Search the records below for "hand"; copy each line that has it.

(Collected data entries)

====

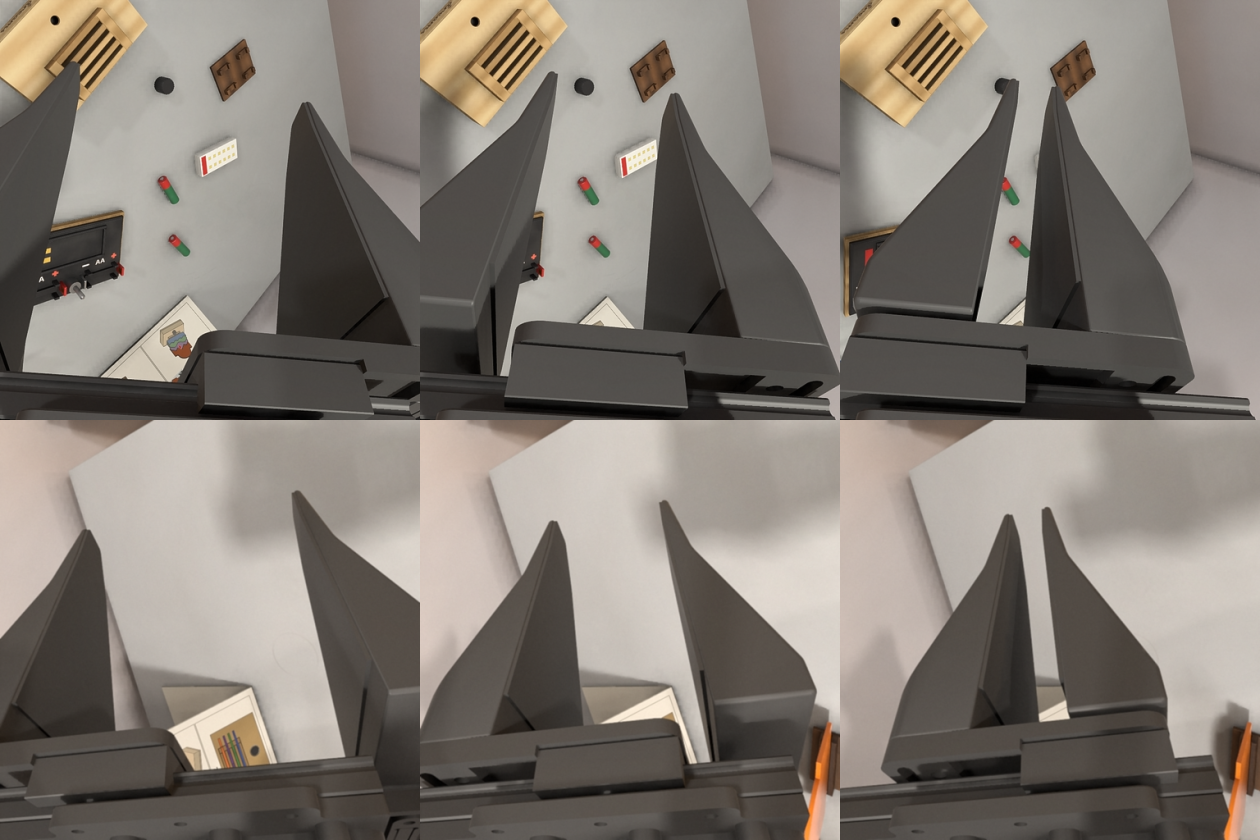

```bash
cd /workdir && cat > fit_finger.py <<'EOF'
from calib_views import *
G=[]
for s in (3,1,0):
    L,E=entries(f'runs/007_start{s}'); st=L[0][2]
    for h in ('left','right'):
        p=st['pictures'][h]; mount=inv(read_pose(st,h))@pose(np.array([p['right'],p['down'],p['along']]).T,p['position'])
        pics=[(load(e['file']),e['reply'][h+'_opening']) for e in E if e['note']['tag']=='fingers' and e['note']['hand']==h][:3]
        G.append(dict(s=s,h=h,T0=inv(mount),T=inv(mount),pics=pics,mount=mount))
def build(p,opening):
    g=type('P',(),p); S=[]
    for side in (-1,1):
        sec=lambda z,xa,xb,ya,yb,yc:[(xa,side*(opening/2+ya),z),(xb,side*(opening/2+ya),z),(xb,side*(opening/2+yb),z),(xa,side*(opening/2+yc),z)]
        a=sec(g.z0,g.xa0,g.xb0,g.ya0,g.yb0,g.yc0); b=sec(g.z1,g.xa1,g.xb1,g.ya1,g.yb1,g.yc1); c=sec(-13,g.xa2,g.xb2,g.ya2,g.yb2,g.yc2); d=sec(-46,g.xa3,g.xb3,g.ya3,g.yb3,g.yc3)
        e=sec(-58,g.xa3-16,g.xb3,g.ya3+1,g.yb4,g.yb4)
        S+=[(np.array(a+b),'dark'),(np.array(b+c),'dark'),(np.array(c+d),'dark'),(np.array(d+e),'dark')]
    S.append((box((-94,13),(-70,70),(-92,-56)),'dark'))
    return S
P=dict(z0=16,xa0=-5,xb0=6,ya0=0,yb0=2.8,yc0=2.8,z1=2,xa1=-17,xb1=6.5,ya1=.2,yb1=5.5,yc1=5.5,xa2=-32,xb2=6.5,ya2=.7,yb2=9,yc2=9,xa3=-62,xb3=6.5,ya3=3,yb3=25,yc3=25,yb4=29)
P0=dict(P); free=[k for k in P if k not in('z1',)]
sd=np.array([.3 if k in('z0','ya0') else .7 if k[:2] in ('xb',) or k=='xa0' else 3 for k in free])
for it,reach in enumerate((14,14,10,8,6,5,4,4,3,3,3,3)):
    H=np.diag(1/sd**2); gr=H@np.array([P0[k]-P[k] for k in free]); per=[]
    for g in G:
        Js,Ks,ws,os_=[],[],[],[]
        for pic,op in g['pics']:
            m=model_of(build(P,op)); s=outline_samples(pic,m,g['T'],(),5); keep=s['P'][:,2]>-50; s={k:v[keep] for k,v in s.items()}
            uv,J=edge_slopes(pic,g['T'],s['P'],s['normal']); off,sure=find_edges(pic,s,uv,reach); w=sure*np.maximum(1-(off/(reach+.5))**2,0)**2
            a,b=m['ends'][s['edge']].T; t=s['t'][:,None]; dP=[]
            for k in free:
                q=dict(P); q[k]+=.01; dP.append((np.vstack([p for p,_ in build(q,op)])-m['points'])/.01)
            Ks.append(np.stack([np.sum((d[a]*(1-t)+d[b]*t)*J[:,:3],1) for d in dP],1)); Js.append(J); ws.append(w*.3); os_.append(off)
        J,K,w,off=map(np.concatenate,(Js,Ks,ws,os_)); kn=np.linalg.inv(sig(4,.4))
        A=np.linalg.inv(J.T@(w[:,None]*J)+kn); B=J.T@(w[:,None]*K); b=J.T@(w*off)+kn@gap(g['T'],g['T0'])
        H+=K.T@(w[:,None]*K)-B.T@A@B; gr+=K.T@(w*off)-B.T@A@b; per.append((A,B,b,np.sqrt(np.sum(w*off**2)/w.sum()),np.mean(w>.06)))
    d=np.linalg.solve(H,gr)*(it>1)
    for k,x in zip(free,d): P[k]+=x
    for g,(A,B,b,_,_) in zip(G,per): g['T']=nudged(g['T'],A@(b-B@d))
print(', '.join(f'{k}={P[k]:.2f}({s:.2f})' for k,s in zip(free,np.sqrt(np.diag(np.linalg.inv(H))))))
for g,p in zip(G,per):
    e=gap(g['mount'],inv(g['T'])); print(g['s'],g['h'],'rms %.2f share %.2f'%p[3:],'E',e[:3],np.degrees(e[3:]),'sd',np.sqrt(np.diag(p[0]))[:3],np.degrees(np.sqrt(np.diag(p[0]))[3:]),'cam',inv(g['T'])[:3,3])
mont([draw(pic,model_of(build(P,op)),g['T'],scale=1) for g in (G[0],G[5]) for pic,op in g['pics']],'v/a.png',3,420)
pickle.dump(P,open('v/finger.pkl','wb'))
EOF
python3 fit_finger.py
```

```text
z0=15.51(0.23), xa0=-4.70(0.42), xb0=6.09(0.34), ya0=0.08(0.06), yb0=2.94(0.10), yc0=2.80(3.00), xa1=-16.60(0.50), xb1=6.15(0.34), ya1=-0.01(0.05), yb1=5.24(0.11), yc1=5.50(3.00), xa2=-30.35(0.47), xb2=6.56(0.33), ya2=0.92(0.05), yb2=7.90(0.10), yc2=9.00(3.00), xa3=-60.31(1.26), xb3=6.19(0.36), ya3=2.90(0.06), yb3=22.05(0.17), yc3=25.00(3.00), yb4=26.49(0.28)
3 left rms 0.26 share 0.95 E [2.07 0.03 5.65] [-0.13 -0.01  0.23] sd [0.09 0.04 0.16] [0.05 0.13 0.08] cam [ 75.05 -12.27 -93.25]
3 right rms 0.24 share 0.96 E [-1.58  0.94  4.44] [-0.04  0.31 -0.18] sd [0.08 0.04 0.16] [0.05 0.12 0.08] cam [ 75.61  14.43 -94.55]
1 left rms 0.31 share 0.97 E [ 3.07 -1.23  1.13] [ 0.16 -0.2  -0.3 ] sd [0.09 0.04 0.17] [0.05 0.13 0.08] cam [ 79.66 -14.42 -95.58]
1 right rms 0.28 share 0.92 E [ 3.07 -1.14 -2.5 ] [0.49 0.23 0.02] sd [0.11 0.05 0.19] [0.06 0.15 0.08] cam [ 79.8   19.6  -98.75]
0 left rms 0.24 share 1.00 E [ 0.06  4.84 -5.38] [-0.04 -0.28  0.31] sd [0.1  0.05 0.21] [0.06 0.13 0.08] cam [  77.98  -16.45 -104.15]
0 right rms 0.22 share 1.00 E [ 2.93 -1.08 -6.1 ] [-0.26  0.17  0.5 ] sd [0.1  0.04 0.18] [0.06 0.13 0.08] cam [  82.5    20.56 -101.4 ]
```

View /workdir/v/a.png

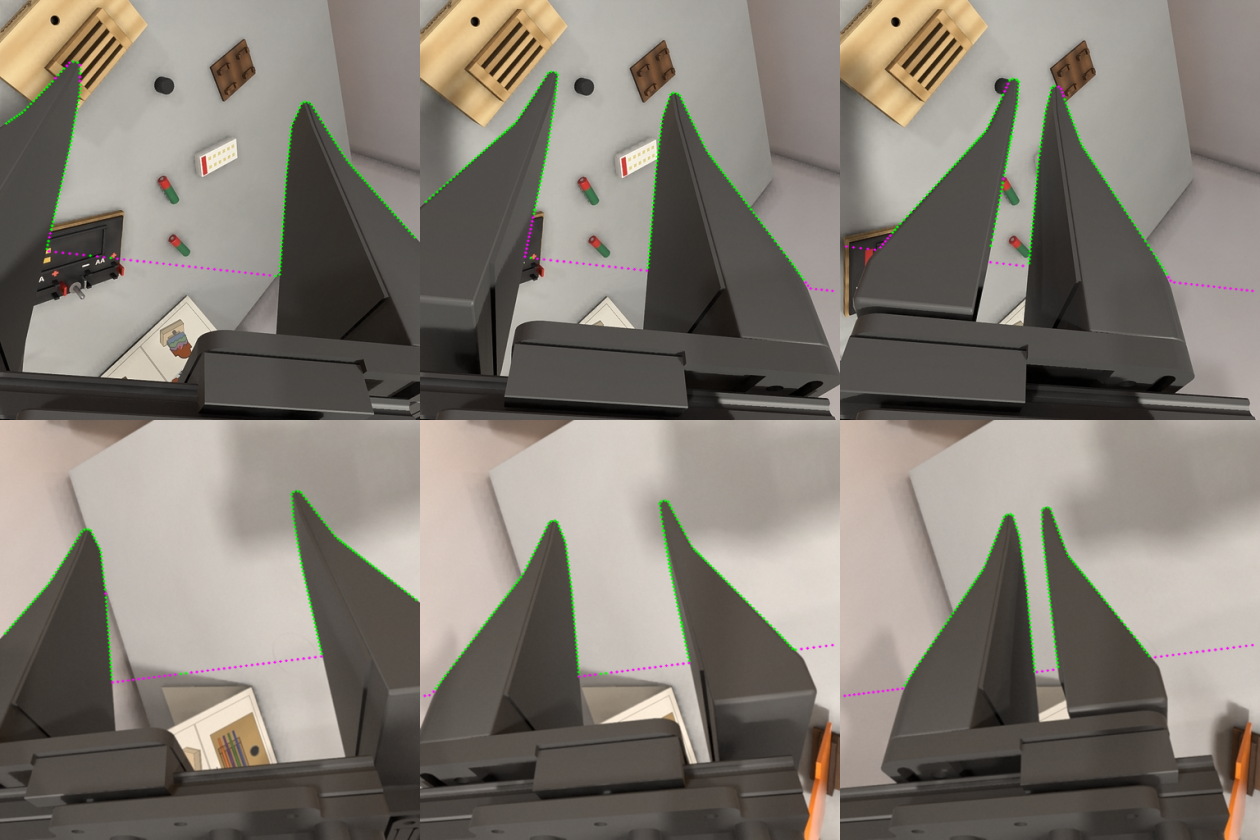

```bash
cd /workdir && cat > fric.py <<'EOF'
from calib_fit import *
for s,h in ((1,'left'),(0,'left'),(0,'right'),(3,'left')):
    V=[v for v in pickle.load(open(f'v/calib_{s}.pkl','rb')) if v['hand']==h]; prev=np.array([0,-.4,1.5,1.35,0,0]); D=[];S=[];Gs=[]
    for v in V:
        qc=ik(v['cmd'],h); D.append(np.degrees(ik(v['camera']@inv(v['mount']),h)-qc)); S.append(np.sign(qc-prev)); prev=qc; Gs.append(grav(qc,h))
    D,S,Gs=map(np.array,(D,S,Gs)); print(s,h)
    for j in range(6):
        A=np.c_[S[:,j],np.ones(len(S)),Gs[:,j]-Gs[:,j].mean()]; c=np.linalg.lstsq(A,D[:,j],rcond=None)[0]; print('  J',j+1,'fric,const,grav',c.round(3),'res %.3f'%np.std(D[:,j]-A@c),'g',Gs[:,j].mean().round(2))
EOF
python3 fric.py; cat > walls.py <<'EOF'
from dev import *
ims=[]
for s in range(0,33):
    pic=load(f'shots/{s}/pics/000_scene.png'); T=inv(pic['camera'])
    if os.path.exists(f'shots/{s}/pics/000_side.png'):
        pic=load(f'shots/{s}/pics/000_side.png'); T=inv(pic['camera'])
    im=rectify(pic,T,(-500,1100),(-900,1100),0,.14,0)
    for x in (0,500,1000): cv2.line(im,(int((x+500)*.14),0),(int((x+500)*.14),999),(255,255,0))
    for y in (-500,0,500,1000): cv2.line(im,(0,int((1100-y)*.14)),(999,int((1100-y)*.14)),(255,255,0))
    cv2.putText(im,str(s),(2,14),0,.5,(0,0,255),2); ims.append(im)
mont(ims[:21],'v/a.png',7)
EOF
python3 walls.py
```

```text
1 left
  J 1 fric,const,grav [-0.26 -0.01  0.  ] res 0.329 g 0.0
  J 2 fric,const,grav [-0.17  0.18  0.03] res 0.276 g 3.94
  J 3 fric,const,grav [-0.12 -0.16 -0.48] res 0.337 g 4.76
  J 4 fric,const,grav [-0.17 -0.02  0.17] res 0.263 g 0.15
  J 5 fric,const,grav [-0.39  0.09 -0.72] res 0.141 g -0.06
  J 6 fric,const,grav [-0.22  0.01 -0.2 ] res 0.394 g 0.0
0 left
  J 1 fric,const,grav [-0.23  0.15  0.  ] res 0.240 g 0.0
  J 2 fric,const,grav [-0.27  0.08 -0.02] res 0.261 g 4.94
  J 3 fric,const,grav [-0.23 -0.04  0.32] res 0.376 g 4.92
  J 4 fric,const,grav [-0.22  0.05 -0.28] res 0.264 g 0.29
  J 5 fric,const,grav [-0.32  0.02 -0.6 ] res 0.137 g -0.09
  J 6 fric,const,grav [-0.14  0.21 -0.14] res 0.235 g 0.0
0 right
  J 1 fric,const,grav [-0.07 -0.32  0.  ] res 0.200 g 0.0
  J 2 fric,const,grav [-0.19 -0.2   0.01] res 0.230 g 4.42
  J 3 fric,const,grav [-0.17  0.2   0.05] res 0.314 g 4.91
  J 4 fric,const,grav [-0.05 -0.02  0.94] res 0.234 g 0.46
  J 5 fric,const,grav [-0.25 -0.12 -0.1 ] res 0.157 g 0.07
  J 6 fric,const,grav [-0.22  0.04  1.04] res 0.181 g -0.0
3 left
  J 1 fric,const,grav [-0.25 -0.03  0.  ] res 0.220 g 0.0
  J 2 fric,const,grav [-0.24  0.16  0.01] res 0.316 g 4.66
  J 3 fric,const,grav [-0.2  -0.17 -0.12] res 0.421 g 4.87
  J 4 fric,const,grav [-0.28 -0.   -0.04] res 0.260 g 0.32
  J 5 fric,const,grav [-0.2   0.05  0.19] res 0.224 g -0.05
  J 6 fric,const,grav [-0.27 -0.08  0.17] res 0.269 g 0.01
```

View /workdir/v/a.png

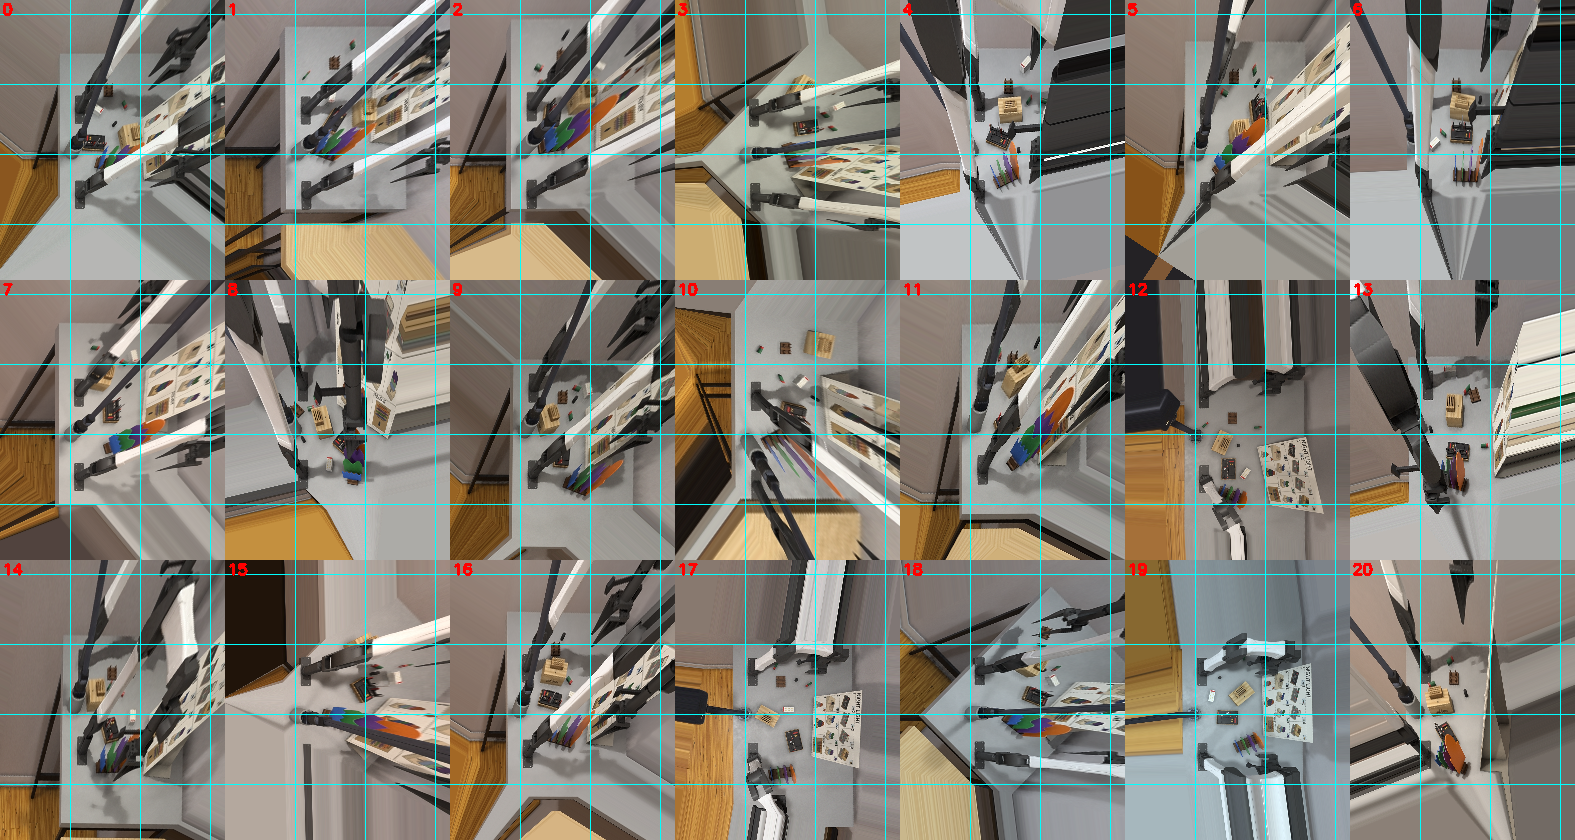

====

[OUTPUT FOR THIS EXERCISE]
        pics=[(load(e['file']),e['reply'][h+'_opening']) for e in E if e['note']['tag']=='fingers' and e['note']['hand']==h][:3]
    V=[v for v in pickle.load(open(f'v/calib_{s}.pkl','rb')) if v['hand']==h]; prev=np.array([0,-.4,1.5,1.35,0,0]); D=[];S=[];Gs=[]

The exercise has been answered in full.